Dr. Andrew Bowman, a molecular epidemiologist at Ohio State University, walked through the barn in waterproof green overalls, looking for hog snot. As he slipped into a pen, a pig tried to get out of his nose, then started nibbling his shoelaces.

Dr. Bowman prefers not to enter the enclosures, he said, as he wiped gauze on the animal's nose. He quickly spotted a more appealing subject: a pig sticking its nose out from between the bars of its enclosure. “We have a total bias for muzzles,” he said. Later, back in the lab, Dr. Bowman and his colleagues will discover that several of the sniffling snouts around this bustling New Lexington, Ohio barn were harboring the flu.
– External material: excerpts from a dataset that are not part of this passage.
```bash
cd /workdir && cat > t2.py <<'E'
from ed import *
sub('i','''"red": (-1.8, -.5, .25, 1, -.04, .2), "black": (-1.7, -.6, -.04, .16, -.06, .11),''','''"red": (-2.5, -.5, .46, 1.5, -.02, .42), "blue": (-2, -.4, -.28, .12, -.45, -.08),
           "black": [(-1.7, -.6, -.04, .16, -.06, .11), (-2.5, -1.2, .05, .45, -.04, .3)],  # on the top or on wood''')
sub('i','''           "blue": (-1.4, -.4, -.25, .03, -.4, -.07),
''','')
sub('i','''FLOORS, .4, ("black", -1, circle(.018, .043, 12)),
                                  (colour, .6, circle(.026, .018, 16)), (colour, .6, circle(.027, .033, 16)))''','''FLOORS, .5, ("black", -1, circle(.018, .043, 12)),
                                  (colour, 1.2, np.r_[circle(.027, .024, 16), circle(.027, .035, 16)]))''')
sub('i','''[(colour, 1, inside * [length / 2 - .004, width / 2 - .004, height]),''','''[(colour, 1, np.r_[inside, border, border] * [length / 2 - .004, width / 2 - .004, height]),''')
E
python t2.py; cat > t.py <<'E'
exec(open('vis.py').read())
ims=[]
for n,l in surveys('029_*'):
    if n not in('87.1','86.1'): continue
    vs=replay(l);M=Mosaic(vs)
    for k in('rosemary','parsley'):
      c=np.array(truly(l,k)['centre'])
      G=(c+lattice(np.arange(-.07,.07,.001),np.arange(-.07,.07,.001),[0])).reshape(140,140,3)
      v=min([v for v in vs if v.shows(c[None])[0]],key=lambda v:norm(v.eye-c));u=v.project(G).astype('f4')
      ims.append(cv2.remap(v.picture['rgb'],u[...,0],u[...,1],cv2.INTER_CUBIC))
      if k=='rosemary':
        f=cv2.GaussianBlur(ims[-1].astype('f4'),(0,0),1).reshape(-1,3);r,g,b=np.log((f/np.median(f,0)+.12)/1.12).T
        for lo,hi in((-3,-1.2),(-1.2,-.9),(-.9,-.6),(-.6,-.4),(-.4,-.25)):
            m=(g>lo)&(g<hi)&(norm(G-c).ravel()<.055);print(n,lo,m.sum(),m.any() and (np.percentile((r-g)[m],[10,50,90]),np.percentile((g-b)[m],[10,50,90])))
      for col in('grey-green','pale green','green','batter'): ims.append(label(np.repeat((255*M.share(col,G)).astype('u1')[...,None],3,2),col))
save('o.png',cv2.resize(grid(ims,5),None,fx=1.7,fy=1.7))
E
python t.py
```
The world is emerging from a pandemic that has killed at least 6.9 million people. It won't be the last. Outbreaks of zoonotic diseases, which can spread between animals and humans, have become more frequent in recent decades, and animal pathogens will continue to spread through human populations in the years to come. To Americans, spillover may seem like a distant problem, a danger that inhabits places like the live animal market in Wuhan, China, which may have been the root of the Covid-19 pandemic.

"I think there's this real sense here in the United States that the disease is something that comes from somewhere else," said Ann Linder, associate director of the law and policy program animal at Harvard Law School.

But there's a real risk in our own backyards — and our backyards. Since 2011, there have been more confirmed human cases of swine flu in the United States than anywhere else in the world. (That may be because other countries are doing less testing and surveillance, and many cases here and abroad are likely to go undetected, experts say.) Most have been linked to agricultural shows and fairs. "They've become kind of hotspots," Linder said.